USDX è emesso da usdx.money, che a fine 2024 aveva raccolto 45 milioni su una valutazione di 275 milioni. Due indirizzi sospetti hanno iniziato a ricevere grandi quantità di USDX da fine ottobre, svuotando sistematicamente tutta la liquidità disponibile tramite prestiti e DEX, lasciando molte piattaforme con crediti impossibili da recuperare.

Il particolare più grave: uno degli indirizzi è direttamente collegato a Flex Yang, fondatore di usdx.money. Se il fondatore stesso preleva rapidamente i fondi, qualcosa è chiaramente marcio nel progetto. Dopo la pubblicazione dell’analisi, USDX ha subito un grave depeg, confermando i sospetti.

L’8 novembre, Stables Labs ha annunciato di aiutare gli utenti colpiti “in base alle risorse disponibili”, aprendo un canale di registrazione – dopodiché, silenzio totale.

Scavando nella storia di Flex Yang: è anche fondatore di Babel Finance e HOPE. Babel, durante il bear market 2022, ha affrontato problemi di insolvenza come molti altri, entrando in una ristrutturazione ancora in corso; HOPE, dopo un attacco al suo prodotto di lending, è praticamente sparita dal radar di mercato.

La lezione ricorrente: La storia insegna che nessuno impara mai dalla storia. Gli imprenditori falliscono e riprovano, ma quando gli stessi errori di risk management si ripetono, allora è difficile distinguere tra sfortuna e intento deliberato.

10. Berachain concede ai VC una clausola di rimborso “senza rischio”: il precedente pericoloso

Il fondo Nova Digital ottiene la protezione totale del capitale, mettendo in dubbio l’equità della raccolta fondi

Il 25 novembre, Unchained ha rivelato che Berachain ha concesso al fondo Nova Digital di Brevan Howard una clausola speciale di rimborso nella serie B, rendendo l’investimento di 25 milioni di dollari praticamente “senza rischio”. Il co-fondatore di Berachain, Smokey the Bera, ha negato l’accuratezza del report, sottolineando che Brevan Howard rimane uno dei principali investitori e che la clausola serve solo come protezione nel caso il token non venga lanciato.

I dettagli rivelati: Nova Digital ha investito 25 milioni nel marzo 2024, acquistando BERA a 3 dollari per token. Come co-lead del round B, il fondo ha ottenuto, tramite side agreement, il diritto di chiedere il rimborso totale entro un anno dal Token Generation Event. Se il prezzo di BERA fosse deludente, Nova Digital avrebbe potuto richiedere il rimborso integrale entro il 6 febbraio 2026.

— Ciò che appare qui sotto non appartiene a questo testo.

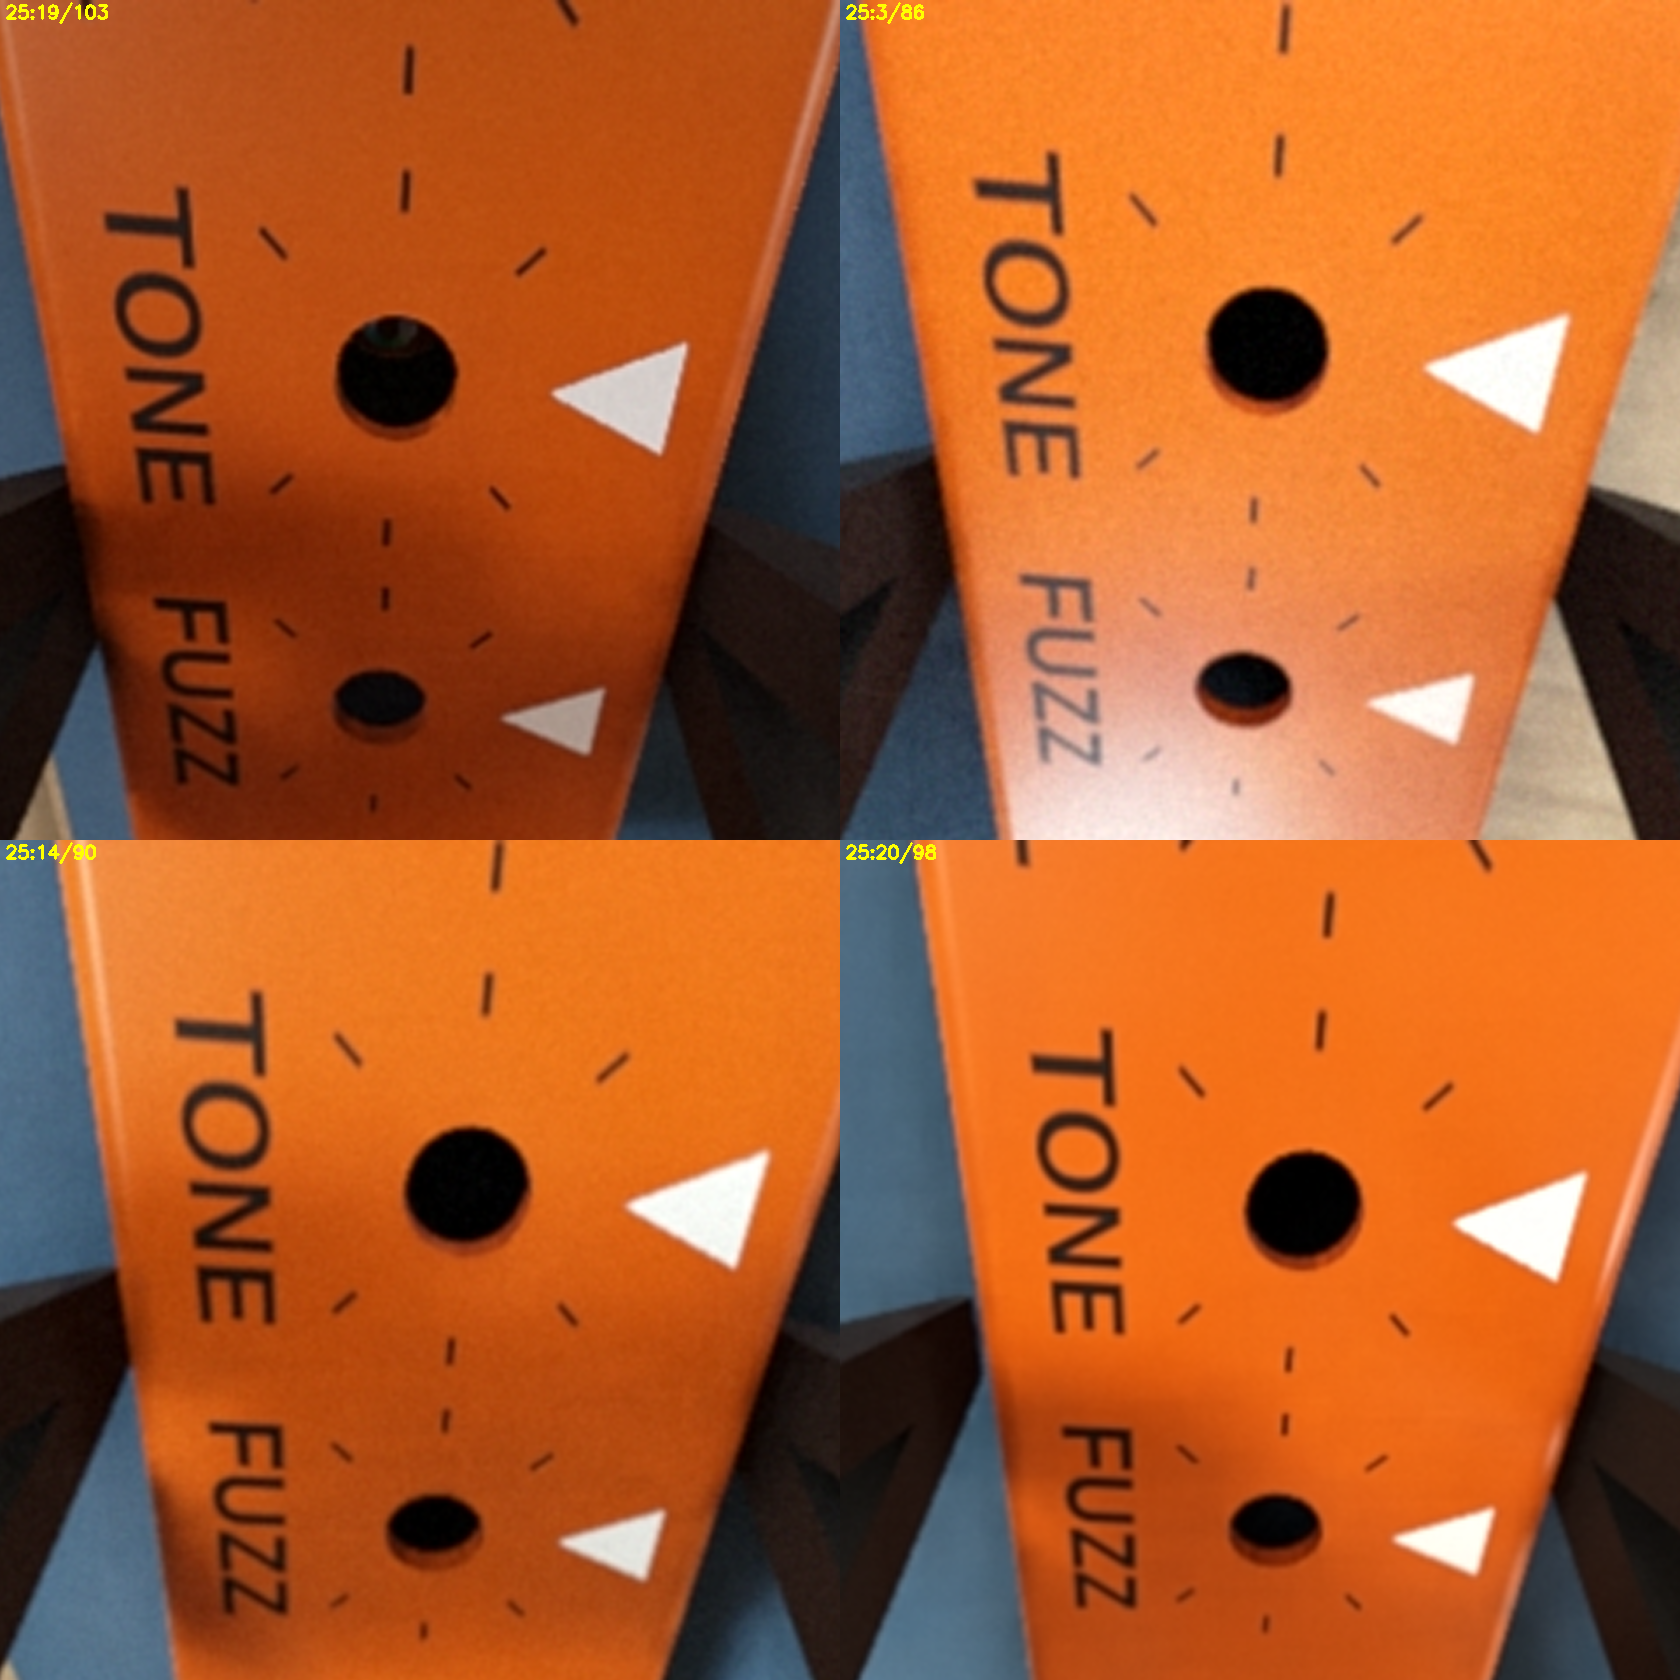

Un altro punto controverso: gli altri investitori della serie B non sono stati informati di questa clausola. Due investitori anonimi hanno rivelato di non essere stati messi al corrente, sollevando questioni sulla violazione delle regole di disclosure previste dalle leggi sui titoli.

Il verdetto finale: Se questo comportamento di Berachain fosse confermato, rappresenterebbe uno sfruttamento della reputazione di Nova Digital, raschiando i limiti della frode vera e propria. La domanda provocatoria rimane: pensi ancora che il Web3 non abbia bisogno di una regolamentazione più severa?


Conclusione: le lezioni che il Web3 continua a offrire

Dalle meme coin presidenziali ai founder che spariscono, dai misteri legali ai reverse merger falliti, il 2025 ha dimostrato che l’industria crypto non ha perso la sua capacità di sorprendere e sconcertare. Se il 2022 ci ha insegnato a non inviare fondi all’indirizzo sbagliato, il 2025 ci insegna che l’assurdità ha semplicemente evoluto la sua forma: da errori tecnici banali a schemi umani complessi, frodi orchestrate e sistemi manipolabili.

La vera lezione? Non è che il Web3 sia irrimediabilmente corrotto. È che senza trasparenza, accountability e strutture di governance solide, anche i migliori progetti possono crollare sotto il peso dell’umana imperfettabilità.